Rafael Chirbes (27 June 1949 – 15 August 2015) was a Spanish novelist. He was born in Tavernes de la Valldigna in Valencia. He is the author of several novels, two of which have won the Premio de la Crítica de narrativa castellana - Crematorio (2007) and En la orilla (2013). The latter also won the Premio Nacional de Narrativa.

Chirbes is further known for his trilogy of novels dealing with postwar Spain (La larga marcha, La caída de Madrid and Los viejos amigos). He also wrote several collections of essays.

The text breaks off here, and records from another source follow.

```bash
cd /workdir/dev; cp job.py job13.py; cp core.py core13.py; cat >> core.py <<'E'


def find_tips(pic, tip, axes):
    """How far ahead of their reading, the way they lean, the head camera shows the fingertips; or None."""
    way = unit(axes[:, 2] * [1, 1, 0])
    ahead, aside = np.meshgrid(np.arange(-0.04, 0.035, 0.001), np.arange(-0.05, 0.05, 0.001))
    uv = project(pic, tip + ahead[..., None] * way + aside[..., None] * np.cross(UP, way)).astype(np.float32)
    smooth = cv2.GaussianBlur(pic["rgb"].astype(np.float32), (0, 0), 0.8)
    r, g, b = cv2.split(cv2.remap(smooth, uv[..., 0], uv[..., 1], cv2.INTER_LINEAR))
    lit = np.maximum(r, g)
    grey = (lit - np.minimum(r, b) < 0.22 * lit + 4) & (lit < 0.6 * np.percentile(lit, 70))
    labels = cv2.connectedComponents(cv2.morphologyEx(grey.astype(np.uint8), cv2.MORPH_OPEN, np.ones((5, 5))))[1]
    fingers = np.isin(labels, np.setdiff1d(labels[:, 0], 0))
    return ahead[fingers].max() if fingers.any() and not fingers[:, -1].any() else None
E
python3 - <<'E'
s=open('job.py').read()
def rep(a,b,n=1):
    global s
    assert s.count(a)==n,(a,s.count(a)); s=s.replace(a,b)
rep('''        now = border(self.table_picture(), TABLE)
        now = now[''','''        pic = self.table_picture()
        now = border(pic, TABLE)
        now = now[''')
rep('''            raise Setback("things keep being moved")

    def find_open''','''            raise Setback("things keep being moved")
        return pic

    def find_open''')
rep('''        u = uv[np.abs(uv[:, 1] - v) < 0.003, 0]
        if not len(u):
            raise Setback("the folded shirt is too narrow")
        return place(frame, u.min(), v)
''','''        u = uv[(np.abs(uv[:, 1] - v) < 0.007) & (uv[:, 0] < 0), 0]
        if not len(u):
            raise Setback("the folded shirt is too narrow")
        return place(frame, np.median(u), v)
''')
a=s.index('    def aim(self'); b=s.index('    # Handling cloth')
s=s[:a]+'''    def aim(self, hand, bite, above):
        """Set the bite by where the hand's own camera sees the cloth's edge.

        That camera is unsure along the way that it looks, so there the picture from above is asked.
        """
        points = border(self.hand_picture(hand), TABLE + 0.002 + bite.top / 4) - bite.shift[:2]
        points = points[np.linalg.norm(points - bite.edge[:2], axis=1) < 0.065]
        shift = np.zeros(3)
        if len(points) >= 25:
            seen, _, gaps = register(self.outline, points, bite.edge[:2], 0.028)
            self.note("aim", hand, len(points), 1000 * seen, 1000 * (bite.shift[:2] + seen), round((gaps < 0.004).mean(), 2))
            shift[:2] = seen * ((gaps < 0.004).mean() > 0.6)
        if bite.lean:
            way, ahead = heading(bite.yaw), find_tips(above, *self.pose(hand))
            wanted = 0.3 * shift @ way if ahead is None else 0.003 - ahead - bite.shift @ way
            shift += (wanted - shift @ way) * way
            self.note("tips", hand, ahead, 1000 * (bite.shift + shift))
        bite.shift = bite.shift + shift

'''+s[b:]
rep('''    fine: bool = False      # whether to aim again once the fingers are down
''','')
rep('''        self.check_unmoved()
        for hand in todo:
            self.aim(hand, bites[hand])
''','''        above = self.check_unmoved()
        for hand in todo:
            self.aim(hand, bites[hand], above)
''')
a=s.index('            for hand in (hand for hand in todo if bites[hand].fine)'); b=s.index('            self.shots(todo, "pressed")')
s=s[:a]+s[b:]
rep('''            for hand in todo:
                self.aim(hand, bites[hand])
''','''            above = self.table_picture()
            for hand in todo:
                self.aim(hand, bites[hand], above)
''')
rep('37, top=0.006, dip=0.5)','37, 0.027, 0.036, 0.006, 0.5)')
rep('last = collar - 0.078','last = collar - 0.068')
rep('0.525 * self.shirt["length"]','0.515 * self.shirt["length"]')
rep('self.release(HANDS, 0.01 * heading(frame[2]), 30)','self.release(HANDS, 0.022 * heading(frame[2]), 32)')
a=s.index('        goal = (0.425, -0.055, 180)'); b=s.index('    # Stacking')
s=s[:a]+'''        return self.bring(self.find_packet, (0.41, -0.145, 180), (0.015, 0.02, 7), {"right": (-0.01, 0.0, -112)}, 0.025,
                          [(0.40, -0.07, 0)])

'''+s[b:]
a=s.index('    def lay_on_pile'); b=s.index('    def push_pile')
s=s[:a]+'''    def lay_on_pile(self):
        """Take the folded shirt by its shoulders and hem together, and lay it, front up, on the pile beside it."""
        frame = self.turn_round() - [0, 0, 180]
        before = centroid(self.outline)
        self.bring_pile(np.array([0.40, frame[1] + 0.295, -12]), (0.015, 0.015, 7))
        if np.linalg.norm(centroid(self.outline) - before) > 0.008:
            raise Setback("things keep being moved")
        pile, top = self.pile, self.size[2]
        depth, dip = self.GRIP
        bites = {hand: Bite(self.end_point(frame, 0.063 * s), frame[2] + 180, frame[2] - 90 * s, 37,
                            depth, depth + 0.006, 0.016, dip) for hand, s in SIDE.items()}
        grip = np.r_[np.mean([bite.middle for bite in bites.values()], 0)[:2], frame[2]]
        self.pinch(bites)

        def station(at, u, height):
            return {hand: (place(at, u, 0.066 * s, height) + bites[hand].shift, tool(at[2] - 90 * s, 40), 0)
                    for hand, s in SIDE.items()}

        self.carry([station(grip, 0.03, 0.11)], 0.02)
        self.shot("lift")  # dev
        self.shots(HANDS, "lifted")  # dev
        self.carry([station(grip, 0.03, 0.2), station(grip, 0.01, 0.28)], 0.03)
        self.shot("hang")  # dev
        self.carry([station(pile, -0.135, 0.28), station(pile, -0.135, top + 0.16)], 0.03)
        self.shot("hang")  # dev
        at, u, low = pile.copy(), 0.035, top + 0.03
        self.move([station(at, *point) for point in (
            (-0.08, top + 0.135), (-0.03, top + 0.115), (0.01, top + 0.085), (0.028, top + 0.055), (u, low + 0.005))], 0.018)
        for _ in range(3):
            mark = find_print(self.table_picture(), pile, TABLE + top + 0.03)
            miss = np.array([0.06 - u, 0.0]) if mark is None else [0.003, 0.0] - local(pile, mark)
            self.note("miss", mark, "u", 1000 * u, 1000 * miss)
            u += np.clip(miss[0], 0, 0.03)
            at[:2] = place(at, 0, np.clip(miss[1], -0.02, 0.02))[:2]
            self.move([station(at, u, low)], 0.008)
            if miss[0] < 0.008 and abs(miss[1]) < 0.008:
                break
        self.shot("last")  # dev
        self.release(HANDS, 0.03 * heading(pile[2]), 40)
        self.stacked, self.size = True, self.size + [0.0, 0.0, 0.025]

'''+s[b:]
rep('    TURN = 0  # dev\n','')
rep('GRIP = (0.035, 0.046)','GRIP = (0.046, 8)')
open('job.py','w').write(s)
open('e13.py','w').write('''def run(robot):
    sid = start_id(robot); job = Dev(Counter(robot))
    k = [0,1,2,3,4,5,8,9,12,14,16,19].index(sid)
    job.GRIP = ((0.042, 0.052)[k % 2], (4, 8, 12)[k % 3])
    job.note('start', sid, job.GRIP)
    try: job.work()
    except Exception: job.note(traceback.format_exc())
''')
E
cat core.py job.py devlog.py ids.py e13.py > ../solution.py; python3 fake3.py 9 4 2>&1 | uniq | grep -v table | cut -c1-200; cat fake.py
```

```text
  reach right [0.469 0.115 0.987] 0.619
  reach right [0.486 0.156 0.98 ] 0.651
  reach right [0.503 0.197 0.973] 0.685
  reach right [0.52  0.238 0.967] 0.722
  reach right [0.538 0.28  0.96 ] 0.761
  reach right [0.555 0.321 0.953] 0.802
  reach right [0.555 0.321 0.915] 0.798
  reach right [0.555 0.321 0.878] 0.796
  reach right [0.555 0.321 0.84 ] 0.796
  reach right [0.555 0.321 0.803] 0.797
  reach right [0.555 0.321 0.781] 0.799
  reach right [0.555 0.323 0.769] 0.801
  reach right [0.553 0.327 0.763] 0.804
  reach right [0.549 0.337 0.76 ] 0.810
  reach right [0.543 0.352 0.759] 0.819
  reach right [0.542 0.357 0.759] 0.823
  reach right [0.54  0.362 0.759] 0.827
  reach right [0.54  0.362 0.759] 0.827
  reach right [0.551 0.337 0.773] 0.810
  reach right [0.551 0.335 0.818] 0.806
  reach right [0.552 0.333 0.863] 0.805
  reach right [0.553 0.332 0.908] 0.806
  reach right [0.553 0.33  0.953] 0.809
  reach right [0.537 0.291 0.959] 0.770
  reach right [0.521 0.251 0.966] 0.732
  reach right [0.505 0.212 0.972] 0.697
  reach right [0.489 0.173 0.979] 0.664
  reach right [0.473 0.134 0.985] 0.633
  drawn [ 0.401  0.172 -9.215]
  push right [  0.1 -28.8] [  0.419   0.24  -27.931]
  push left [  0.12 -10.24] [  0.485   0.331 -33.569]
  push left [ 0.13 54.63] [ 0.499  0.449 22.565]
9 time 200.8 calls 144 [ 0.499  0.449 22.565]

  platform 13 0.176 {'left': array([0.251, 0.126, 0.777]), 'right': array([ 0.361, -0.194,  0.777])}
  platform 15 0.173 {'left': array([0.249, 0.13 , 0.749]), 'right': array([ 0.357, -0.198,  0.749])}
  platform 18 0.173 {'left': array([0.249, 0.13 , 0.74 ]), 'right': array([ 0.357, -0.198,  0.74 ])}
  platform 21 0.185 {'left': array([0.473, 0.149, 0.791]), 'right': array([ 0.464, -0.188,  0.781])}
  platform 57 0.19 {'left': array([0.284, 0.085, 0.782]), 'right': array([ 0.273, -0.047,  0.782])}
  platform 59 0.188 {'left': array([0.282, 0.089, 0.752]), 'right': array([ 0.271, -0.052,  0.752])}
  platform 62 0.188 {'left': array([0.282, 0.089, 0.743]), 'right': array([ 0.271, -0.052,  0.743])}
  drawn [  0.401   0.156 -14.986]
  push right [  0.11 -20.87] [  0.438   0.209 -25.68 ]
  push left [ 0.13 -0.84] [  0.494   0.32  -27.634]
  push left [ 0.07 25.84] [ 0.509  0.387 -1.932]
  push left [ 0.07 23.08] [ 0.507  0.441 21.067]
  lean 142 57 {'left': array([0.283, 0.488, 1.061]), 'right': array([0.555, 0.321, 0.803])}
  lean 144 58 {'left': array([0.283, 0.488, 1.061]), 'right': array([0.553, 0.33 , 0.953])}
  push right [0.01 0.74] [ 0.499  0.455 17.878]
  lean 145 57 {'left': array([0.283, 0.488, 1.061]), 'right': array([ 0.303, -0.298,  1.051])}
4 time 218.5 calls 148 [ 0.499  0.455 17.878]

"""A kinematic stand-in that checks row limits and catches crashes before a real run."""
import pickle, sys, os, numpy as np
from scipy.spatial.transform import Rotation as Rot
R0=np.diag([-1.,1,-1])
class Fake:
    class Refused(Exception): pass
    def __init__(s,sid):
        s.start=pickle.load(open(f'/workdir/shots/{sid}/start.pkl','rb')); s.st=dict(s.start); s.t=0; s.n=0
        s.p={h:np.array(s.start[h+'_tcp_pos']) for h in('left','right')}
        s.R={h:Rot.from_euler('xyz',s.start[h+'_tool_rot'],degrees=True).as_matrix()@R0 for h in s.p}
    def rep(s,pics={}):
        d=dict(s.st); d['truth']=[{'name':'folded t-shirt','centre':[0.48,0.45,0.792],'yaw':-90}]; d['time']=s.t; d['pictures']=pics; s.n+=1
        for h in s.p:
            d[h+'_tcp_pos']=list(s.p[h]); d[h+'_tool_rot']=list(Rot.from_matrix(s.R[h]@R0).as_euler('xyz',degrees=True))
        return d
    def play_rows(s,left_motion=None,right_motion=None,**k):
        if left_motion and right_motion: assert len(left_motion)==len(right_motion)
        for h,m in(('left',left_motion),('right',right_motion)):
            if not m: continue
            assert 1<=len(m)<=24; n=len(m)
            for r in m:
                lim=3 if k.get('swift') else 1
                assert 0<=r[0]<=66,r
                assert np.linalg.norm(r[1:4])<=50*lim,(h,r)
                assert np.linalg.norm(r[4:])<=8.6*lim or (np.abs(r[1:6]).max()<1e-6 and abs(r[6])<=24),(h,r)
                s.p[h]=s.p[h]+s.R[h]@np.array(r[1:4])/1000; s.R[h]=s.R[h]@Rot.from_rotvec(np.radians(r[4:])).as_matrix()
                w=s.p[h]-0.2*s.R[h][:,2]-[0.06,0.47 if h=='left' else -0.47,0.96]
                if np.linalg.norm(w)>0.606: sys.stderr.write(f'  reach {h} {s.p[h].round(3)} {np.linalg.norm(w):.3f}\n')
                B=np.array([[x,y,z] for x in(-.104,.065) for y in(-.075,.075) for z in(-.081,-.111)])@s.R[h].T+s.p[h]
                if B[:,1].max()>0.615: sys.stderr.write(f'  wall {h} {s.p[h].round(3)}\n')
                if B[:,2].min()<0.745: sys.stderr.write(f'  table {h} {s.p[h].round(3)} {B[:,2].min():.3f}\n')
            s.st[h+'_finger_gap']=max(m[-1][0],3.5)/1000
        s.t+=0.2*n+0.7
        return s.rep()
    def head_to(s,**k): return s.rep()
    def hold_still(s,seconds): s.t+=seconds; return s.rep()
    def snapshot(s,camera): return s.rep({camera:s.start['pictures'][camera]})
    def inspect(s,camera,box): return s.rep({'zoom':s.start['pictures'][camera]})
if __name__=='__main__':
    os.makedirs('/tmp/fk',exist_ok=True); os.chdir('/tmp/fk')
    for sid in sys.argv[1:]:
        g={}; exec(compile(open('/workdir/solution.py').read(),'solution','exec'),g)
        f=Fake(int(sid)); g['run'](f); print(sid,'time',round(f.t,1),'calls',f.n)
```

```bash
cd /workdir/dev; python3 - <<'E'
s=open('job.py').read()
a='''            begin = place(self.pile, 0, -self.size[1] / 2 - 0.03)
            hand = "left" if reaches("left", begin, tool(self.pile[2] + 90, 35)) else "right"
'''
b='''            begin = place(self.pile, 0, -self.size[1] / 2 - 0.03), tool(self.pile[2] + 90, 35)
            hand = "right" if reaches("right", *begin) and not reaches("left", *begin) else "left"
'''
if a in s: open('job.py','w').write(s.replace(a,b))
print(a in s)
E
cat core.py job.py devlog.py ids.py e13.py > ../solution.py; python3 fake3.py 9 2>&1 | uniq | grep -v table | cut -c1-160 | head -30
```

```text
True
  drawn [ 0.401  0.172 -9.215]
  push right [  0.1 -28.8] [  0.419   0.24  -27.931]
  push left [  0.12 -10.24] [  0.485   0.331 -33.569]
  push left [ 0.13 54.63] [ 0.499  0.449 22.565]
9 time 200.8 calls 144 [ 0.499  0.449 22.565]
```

His 2007 novel Crematorio was made into an acclaimed television series in 2011.

==Works==

===Novels===
- Mimoun (1988)
- En la lucha final (1991)
- La buena letra (1992)
- Los disparos del cazador (1994)
- La larga marcha (1996)
- La caída de Madrid (2000)
- Los viejos amigos (2003)
- Crematorio (2007). Cremation, trans. Valerie Miles (New Directions, 2021).
- En la orilla (2013). On the Edge, trans. Margaret Jull Costa (New Directions, 2016).
- París-Austerlitz (2016)

===Essays===
- Mediterráneos (1997)
- El novelista perplejo (2002)
- El viajero sedentario (2004)
- Por cuenta propia (2010)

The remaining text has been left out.